Avevamo organizzato poi, nelle settimane successive, una grande manifestazione che ebbe molto successo e subito c’eravamo attivati per la contro-informazione: per dimostrare l’innocenza di Valpreda, come poi è stato dimostrato, che la strage di Piazza Fontana era una “strage di Stato”, come poi è stato dimostrato, che Pino era stato assassinato.
Lorenzo Pezzica
1. Il 3 maggio 1920 Andrea Salsedo, tipografo, sindacalista anarchico
e amico di Bartolomeo Vanzetti, “vola” da una finestra al quattordicesimo piano del Dipartimento di Giustizia di New York. Era stato fermato due mesi prima da agenti federali, perché sospettato di aver stampato opuscoli sovversivi, e trattenuto, senza una specifica accusa, negli uffici del Dipartimento.
Un grazie di cuore
Ho conosciuto Cesare nel marzo 1968, quasi 39 anni fa. Io ne avevo da poco compiuti 16, lui 36. Con Pinelli, era uno dei due “vecchi” anarchici del Circolo anarchico “Ponte della Ghisolfa” che io, studente del liceo classico “Carducci”, cominciai allora a frequentare.
C’erano naturalmente allora a Milano anarchici della generazione che aveva “fatto” la Resistenza, di vari decenni più anziani. Ne conobbi, quando si incontravano al Circolo, in piazzale Lugano 31, di domenica mattina. Ma del gruppo “Bandiera Nera” e in generale tra i militanti più attivi, Cesare e Pino erano i più anziani. Due caratteri molto diversi: tanto Pino era estroverso, chiacchierone, espansivo, quanto Cesare mi apparve subito taciturno, riflessivo, “concreto”.
Dopo le drammatiche vicende di fine ’69 decisi di chiedere l’adesione al gruppo “Bandiera Nera” e fui accolto. Divenni compagno di gruppo anche di Cesare. E le molte vicende che da allora si sono susseguite fino ad oggi, hanno visto noi del gruppo di allora restare sostanzialmente vicini.
Quando una quindicina di anni fa Cesare andò in pensione, dopo una dura vita di lavoro nel settore della carta straccia, decise di dedicare quotidianamente una parte del proprio “tempo libero” alla militanza.

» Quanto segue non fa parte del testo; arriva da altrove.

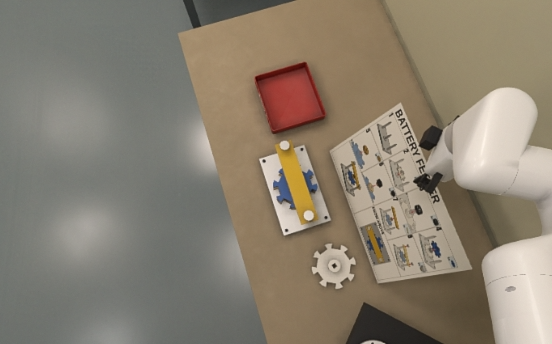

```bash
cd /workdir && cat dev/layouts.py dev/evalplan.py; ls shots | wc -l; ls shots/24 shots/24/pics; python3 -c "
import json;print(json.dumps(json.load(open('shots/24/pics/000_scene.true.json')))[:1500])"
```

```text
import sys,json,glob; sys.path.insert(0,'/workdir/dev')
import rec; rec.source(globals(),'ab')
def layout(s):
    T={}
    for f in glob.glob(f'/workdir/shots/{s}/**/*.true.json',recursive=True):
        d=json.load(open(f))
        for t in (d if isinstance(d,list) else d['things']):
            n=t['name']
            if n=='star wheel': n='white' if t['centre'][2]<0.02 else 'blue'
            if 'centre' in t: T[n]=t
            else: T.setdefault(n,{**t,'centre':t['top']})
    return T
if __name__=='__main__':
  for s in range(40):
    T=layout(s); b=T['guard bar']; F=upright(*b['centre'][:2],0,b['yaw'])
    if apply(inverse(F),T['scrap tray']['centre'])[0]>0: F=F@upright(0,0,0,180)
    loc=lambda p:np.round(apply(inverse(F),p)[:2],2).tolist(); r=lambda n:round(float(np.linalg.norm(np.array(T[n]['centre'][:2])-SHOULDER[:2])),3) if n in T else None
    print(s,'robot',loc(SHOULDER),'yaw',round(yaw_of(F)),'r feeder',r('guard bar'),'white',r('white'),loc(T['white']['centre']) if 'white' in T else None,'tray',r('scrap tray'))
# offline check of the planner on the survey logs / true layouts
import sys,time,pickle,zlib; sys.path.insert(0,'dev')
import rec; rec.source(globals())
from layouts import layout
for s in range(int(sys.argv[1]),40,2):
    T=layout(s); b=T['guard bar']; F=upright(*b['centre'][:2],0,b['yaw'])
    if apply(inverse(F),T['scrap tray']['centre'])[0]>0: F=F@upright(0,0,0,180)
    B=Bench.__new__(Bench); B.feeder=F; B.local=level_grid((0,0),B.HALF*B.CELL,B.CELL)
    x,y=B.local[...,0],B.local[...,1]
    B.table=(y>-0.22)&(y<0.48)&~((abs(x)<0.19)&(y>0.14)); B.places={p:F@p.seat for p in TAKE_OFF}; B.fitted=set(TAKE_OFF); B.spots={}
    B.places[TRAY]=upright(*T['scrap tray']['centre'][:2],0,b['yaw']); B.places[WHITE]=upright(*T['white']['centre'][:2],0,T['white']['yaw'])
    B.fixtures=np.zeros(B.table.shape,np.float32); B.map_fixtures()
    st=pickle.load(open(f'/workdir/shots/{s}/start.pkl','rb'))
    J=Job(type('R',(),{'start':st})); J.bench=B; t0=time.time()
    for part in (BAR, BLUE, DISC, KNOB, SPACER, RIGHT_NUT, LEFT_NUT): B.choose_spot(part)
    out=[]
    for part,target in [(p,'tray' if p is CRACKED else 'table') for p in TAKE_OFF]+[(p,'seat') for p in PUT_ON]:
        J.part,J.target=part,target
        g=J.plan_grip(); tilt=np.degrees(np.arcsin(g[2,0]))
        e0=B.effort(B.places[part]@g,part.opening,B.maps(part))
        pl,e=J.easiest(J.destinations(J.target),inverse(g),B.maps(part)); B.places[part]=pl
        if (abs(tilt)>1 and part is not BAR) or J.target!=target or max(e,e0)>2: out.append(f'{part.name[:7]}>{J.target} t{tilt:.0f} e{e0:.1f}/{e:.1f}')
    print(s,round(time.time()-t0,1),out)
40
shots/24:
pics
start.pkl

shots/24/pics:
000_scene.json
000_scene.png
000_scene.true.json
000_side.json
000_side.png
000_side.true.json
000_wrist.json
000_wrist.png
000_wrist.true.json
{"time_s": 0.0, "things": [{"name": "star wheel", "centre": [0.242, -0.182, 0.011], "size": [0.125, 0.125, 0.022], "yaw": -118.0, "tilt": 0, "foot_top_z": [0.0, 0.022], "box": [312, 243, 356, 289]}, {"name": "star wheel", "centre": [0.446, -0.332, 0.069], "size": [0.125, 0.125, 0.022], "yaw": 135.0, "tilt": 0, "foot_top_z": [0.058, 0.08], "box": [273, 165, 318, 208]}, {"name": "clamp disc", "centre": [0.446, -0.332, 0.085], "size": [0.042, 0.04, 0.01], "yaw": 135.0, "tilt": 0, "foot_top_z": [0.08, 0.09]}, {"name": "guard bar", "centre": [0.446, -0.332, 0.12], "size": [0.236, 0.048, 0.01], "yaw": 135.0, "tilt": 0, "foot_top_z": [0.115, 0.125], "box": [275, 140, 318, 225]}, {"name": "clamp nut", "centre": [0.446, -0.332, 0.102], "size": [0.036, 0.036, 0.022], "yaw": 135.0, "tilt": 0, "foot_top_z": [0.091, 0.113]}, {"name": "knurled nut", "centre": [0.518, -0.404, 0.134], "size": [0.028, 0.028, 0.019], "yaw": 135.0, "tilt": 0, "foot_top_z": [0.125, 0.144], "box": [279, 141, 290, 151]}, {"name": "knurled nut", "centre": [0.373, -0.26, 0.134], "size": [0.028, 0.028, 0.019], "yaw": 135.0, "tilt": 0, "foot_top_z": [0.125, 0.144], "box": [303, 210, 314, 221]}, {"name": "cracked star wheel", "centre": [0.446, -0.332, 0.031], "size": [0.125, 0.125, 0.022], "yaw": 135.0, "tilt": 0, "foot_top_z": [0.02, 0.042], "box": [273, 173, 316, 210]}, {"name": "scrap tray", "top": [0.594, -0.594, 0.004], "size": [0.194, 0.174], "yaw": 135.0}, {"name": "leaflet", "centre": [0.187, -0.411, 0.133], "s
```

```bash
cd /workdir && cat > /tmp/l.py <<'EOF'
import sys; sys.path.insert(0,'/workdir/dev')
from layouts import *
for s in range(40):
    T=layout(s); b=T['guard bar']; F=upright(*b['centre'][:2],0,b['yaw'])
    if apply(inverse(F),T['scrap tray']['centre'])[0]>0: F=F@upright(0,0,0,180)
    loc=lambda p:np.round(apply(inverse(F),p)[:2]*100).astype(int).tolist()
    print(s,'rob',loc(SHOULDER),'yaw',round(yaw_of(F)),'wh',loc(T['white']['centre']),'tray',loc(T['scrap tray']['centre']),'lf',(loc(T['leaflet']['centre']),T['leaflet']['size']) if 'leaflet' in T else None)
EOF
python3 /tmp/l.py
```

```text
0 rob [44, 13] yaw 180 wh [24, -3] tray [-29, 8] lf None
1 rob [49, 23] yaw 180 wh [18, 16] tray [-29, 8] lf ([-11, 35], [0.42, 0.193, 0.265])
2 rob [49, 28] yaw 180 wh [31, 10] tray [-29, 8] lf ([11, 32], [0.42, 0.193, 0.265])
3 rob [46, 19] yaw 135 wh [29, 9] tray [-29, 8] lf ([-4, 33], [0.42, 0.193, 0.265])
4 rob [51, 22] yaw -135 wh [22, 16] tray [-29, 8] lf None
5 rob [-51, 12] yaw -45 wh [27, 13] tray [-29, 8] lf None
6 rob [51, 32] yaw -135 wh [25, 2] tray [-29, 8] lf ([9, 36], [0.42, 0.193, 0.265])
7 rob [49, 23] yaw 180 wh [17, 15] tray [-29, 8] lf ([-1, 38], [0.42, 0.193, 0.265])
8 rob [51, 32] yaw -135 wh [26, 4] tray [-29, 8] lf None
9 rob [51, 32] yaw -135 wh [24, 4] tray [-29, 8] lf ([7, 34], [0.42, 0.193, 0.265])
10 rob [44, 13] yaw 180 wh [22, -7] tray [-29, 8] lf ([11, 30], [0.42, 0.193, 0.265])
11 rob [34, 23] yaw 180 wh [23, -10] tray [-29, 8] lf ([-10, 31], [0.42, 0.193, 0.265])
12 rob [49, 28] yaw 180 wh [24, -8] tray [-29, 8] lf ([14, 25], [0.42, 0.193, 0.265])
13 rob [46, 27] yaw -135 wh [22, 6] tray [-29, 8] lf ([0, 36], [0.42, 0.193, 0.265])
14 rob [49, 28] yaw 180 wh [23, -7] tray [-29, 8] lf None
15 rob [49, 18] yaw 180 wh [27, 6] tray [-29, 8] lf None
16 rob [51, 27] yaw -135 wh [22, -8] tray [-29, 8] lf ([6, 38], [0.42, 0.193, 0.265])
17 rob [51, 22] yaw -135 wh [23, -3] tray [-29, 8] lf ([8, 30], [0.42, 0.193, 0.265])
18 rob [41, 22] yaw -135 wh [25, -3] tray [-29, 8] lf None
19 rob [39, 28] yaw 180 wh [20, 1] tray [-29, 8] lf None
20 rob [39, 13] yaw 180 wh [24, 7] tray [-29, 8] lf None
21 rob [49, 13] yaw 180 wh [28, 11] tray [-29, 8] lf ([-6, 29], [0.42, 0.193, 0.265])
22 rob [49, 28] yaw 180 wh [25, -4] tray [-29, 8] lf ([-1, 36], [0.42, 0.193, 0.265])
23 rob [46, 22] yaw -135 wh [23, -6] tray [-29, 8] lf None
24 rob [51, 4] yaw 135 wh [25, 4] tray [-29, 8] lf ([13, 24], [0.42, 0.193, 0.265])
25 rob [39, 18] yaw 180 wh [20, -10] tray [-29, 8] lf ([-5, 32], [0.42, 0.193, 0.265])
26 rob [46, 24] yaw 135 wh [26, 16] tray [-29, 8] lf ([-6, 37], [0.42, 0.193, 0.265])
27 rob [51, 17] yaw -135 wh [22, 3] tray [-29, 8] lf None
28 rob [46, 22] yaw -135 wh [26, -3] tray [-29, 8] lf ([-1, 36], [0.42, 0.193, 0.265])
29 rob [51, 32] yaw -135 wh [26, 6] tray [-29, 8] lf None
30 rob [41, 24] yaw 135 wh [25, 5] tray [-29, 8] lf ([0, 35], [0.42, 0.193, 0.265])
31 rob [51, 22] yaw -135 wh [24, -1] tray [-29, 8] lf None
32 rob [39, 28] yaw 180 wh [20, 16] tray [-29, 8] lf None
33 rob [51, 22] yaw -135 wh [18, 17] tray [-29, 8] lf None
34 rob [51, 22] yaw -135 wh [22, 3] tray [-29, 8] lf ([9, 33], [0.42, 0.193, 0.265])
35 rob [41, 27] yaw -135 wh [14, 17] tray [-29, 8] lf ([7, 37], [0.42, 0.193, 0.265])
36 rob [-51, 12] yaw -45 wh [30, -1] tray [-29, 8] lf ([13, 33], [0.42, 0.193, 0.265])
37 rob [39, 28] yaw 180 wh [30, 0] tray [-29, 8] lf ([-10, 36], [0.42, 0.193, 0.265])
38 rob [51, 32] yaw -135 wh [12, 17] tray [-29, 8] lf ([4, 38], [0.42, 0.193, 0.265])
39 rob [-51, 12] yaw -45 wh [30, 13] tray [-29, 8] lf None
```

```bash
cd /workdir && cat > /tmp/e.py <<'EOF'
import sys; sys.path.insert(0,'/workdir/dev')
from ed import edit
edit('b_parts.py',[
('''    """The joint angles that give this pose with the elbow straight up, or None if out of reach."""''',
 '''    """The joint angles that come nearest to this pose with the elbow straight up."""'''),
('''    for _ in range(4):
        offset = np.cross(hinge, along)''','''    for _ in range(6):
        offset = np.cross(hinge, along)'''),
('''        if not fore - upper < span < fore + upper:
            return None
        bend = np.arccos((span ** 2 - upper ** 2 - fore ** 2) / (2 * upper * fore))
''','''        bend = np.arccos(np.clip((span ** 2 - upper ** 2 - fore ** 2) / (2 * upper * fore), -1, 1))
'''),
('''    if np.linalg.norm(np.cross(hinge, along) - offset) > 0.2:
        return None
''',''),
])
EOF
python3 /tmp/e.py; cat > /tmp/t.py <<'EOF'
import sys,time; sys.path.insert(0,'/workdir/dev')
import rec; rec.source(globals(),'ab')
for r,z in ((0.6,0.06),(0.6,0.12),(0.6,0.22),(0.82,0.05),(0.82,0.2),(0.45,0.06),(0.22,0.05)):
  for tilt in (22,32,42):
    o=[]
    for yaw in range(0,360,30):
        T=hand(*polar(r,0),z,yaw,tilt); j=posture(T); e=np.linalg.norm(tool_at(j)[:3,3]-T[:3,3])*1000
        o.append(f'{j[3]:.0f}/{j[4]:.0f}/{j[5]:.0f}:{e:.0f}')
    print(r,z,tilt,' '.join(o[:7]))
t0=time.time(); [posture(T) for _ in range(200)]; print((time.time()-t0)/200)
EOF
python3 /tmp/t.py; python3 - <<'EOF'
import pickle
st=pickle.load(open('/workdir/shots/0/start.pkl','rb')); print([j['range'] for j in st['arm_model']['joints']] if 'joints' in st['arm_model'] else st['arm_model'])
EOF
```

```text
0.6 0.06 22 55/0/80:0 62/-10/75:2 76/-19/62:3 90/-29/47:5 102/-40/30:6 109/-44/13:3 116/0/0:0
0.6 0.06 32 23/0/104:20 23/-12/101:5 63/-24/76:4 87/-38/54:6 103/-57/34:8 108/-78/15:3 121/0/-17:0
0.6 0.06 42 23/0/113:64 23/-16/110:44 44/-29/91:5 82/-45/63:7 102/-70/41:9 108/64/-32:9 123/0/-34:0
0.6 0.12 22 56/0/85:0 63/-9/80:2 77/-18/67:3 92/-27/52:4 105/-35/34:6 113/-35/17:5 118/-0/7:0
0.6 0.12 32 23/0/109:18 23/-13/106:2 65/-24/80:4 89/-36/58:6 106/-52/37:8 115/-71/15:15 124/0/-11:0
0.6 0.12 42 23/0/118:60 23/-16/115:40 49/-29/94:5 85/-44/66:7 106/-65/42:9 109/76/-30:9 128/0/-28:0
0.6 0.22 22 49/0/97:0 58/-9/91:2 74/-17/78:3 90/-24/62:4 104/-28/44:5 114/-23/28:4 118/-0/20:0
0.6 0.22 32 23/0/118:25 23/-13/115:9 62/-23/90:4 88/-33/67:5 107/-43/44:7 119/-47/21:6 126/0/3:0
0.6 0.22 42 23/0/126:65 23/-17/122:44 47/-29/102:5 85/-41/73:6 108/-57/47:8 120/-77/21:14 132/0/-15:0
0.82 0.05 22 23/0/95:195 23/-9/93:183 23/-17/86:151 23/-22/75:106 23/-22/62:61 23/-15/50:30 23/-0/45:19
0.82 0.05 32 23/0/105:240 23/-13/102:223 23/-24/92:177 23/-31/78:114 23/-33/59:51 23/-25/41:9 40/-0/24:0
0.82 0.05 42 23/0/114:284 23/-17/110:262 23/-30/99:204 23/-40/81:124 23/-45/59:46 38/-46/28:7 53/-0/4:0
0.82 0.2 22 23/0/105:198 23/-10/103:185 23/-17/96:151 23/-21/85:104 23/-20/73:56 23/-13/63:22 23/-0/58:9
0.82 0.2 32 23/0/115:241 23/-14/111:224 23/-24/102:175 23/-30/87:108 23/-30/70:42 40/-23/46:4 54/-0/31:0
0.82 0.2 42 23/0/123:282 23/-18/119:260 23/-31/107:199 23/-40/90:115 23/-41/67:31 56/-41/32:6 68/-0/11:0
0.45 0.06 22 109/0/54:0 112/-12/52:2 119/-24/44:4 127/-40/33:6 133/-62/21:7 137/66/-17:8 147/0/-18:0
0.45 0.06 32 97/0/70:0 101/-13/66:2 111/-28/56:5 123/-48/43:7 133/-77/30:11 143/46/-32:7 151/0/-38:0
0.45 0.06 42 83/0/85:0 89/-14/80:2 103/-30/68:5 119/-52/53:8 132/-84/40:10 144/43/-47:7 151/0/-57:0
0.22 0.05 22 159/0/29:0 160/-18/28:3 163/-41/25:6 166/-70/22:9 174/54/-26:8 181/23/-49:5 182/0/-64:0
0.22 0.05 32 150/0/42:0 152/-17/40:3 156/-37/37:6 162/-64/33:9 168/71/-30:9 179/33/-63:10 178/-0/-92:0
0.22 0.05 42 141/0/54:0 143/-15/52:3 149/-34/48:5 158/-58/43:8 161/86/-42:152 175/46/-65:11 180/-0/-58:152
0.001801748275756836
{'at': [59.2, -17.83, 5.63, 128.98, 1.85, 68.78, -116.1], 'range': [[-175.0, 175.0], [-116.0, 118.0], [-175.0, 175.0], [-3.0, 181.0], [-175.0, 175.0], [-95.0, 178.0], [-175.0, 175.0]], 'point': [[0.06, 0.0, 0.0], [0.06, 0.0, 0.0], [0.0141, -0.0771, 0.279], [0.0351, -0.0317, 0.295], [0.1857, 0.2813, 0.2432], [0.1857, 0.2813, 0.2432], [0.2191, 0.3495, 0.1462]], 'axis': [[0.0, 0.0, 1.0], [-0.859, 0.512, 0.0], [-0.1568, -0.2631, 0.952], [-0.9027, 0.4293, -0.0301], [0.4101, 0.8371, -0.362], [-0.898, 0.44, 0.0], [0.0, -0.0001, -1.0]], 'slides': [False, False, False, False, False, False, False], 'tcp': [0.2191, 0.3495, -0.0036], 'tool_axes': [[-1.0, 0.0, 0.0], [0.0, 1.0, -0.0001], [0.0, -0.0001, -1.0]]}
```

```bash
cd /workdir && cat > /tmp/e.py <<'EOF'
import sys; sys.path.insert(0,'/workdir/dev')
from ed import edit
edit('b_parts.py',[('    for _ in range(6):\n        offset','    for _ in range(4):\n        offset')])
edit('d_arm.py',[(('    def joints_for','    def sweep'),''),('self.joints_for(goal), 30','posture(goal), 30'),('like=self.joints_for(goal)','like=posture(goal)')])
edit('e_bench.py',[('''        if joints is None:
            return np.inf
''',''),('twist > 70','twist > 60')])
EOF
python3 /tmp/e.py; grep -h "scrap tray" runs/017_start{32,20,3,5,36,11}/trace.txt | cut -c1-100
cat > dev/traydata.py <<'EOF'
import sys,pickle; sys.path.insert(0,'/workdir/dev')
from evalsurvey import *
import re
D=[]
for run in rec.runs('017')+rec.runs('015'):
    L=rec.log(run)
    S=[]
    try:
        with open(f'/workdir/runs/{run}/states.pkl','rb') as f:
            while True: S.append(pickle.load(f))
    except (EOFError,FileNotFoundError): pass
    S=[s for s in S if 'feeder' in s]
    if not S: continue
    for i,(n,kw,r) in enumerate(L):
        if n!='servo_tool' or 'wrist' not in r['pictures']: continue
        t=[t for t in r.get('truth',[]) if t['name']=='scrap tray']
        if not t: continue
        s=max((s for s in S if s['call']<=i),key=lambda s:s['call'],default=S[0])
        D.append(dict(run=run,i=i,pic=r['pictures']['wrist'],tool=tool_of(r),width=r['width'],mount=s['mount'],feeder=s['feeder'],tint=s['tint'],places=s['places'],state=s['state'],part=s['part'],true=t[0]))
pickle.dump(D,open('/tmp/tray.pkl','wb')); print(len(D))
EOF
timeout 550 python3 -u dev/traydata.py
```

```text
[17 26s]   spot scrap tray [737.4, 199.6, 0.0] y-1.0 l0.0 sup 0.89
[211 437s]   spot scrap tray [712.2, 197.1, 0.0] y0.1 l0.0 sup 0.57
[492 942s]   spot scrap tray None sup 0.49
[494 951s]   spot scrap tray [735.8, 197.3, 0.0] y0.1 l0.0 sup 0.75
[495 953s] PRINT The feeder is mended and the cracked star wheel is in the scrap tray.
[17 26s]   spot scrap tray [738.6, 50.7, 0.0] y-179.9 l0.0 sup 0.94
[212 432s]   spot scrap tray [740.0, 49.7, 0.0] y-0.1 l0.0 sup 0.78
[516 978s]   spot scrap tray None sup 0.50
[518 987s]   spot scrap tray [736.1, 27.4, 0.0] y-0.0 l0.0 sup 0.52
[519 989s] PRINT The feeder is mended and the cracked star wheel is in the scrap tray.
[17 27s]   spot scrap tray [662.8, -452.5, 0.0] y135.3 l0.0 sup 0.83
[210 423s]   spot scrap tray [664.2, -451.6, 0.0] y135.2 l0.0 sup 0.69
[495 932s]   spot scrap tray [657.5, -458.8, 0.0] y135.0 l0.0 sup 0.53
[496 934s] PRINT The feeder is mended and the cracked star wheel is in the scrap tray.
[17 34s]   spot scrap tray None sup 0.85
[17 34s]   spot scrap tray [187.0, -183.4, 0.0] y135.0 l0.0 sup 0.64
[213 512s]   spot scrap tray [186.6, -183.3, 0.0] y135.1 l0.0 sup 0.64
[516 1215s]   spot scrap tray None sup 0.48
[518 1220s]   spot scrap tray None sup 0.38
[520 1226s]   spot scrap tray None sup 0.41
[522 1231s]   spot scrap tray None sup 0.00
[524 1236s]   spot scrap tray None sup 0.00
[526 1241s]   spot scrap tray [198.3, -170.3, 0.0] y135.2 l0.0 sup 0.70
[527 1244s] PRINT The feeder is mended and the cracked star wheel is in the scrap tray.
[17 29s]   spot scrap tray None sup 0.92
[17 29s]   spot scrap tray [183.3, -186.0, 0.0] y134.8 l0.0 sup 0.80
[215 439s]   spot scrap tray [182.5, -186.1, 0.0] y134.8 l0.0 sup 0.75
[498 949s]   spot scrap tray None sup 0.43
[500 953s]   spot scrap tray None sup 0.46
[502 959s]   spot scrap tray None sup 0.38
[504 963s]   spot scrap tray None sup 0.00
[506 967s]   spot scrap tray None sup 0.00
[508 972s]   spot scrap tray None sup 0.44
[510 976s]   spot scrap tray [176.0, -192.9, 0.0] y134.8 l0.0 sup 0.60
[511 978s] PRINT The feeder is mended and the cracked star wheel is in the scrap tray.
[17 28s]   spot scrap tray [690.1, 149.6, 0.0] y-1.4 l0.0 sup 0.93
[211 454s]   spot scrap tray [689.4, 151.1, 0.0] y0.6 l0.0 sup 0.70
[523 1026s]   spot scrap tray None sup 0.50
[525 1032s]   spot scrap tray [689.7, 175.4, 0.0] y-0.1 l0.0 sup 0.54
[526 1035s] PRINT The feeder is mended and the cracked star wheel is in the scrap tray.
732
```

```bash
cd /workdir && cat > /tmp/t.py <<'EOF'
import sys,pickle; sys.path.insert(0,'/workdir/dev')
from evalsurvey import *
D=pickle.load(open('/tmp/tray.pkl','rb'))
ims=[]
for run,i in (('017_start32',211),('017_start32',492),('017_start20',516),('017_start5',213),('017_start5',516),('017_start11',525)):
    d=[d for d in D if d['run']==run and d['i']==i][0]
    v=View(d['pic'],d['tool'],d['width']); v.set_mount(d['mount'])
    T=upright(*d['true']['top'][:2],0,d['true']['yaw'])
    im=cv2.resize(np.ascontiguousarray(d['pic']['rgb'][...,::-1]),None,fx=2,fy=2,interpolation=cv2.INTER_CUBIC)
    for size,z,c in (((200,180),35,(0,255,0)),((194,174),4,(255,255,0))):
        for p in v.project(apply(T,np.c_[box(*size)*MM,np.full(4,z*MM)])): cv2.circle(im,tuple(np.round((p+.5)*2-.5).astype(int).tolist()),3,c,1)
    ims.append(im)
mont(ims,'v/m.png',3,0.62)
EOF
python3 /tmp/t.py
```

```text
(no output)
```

Da allora tutti i giorni, al pomeriggio, Cesare è presente nella sede del Centro Studi Libertari e dell’Archivio Pinelli, sempre disponibile per quel che c’è da fare: archiviare vecchie testate anarchiche, classificare i libri, preparare le spedizioni per Elèuthera, imbustare le circolari e via discorrendo.
La sede della nostra redazione è al piano superiore rispetto al Centro studi libertari e dunque Cesare dà una mano anche alla nostra rivista.
Quando verso sera riprende la metropolitana per tornare a casa, dalla sua Anna che abbisogna delle sue cure e che lui con silenziosa dedizione accudisce, Cesare ha sempre in mano il pacchetto con la corrispondenza che la mattina dopo andrà a spedire dall’ufficio postale della sua zona.
Negli ultimi anni, con la realizzazione dei prodotti legati a Fabrizio De André, dei numerosi dossier (ultimo quello su Emilio Canzi), ora del 2Dvd sugli Zingari, il volume delle nostre spedizioni postali è di molto aumentato. E se riusciamo a essere tempestivi e precisi nel recapitare i nostri materiali, il merito è anche suo.
Approfittiamo dunque della pubblicazione su “A” di questa intervista
fattagli da Lorenzo per dare pubblicamente a Cesare quel che è di Cesare. In poche parole, anzi in una sola: grazie!